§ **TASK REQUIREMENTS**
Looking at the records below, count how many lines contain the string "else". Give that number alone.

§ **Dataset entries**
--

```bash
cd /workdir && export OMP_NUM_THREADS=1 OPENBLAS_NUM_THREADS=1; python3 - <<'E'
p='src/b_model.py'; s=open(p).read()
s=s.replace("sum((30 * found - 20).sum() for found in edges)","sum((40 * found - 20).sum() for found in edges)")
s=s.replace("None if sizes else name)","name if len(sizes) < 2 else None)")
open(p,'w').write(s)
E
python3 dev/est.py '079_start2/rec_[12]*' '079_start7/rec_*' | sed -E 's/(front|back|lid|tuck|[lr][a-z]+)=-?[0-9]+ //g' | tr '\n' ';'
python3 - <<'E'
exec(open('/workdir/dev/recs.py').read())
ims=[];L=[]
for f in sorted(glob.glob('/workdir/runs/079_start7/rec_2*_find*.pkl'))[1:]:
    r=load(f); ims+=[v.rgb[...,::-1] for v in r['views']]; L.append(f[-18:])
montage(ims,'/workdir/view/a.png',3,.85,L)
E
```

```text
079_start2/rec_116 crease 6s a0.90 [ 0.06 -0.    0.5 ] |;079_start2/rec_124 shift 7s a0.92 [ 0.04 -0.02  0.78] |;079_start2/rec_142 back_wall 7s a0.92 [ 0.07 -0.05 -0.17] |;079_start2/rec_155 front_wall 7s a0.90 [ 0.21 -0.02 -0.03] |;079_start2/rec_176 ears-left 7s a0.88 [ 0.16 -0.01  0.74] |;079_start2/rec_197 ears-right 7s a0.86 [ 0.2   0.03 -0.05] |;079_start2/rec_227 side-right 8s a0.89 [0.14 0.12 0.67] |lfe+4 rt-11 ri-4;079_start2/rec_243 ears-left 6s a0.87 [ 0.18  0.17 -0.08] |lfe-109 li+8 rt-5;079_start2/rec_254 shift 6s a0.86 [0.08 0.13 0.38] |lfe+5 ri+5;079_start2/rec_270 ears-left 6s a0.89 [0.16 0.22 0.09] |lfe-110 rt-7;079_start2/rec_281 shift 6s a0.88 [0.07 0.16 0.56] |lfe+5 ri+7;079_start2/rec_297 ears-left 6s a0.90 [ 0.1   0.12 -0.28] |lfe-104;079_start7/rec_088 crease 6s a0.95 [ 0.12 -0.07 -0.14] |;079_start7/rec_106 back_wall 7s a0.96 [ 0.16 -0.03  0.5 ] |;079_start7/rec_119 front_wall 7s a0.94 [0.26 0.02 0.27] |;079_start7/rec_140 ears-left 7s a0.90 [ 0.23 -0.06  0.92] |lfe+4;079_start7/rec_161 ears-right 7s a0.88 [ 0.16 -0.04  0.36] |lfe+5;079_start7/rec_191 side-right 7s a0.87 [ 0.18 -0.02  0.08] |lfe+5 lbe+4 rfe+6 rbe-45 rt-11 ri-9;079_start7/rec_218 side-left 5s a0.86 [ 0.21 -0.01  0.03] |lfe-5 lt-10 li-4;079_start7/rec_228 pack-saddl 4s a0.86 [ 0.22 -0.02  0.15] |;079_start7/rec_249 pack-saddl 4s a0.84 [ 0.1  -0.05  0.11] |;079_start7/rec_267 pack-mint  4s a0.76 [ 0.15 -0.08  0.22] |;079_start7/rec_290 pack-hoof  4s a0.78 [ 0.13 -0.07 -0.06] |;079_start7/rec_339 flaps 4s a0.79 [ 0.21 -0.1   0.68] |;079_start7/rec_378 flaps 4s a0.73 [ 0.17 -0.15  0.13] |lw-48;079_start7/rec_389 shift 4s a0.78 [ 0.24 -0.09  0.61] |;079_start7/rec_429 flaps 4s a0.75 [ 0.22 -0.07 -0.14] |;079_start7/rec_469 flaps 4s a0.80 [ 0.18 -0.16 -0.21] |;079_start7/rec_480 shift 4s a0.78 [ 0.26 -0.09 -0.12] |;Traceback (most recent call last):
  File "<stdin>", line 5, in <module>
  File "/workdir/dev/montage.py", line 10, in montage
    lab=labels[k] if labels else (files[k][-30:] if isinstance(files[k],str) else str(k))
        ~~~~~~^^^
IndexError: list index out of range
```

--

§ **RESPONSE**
2